At that moment Aurora Gauntlet, mounted on her dashing grey—a pad she rode in compliment to us—her cheeks flushed by a long ride in the pure morning air, her skirt and plume and golden hair floating behind her, cantered up to the column, accompanied by Major Shirley in his staff uniform, and by John Trot, the valiant hero of Wandsworth Common, in very gay livery, and like the staff officer, well mounted.

"I'm just in time, I find," said she, as I drew aside from my troop (which being the Light one was in the rear, as the corps was marched with the right in front) and reined up beside her.

"I was looking for you anxiously, Aurora. Will you keep this document for me, cousin? for if I am killed in Germany, I have no desire that it should be used by some boor to light his pipe with or wrap his butter in."

It was the diploma of the Netherwood baronetcy, running in the name of "CAROLUS, DEI GRATIA, REX SCOTIÆ ET ANGLIÆ, &c. &c., nostro Johanni Gauntleti de Netherwood, ejusque hæredibus masculis de corpore, &c., titulam gradum et dignitatem militis Baronetti in hac antiqua parte Regni Nostri Scotiæ," and so forth.

"You shall be the custodier of this choice piece of archæology, for with my sword, Aurora, it is all my inheritance now. In my haversack or valise I have borne it ever since old Nathan Wylie, Sir Basil's evil mentor, sent it to me as a taunt amid my misfortunes."

"You would still reproach me?" said she, in a low voice.

"Nay, Aurora, on my soul I do not."

"I thank you," she replied, with her eyes brimful of tears; for in addition to the peculiar position in which we stood, nothing melts a woman's heart so much as the aspect of a fine regiment departing for foreign service in time of war. "My mother has become feeble and ailing—I shall soon be alone in the world, so think kindly of me, Basil, when you are far away, even as we shall think kindly of you, for we are the last of our family—the last of the old Gauntlets of Netherwood."

"I am, rather than you," said I, smiling.

"How?"

"Some one, of course, will marry you, so I must be the last."
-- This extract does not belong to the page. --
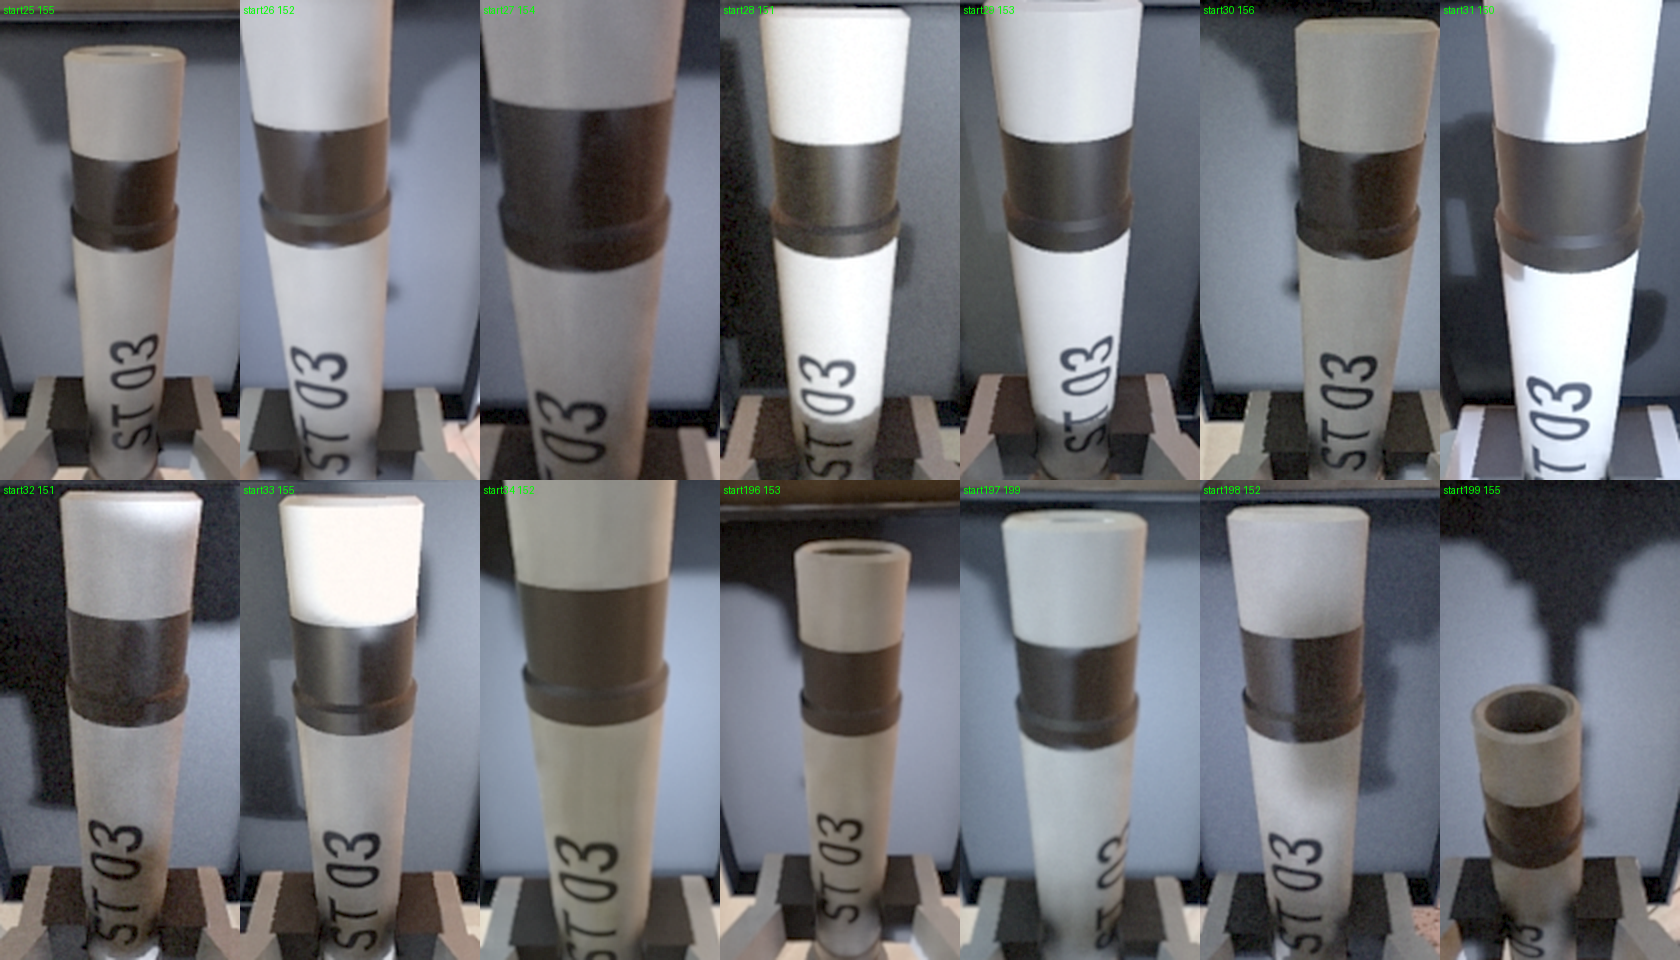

She blushed painfully, and her glance wandered to Shirley, but his eyes, at least, appeared to be intent upon the marching column.

"I am going to Germany now, perhaps never to return; for news I have heard (here I referred to the strange tidings of Boisguiller) have made me, even in youth, somewhat reckless of life."

"Oh, Basil, Basil! you must not speak thus."

"Sir, Colonel Preston is looking back for you," said Major Shirley, with a slight tone of impatience and authority in his voice. "And there sounds a trumpet."

"Then we do part friends at last?" said Aurora, with a sad smile.

"Yes, dear cousin, the best of friends."

She held up her cheek to be kissed by me; but somehow her rosy lip came in its place.

I saw Shirley's face darken, but heeded it little, as I put spurs to my grey and dashed after the regiment, which was now trotting along the highway which led towards Brighton.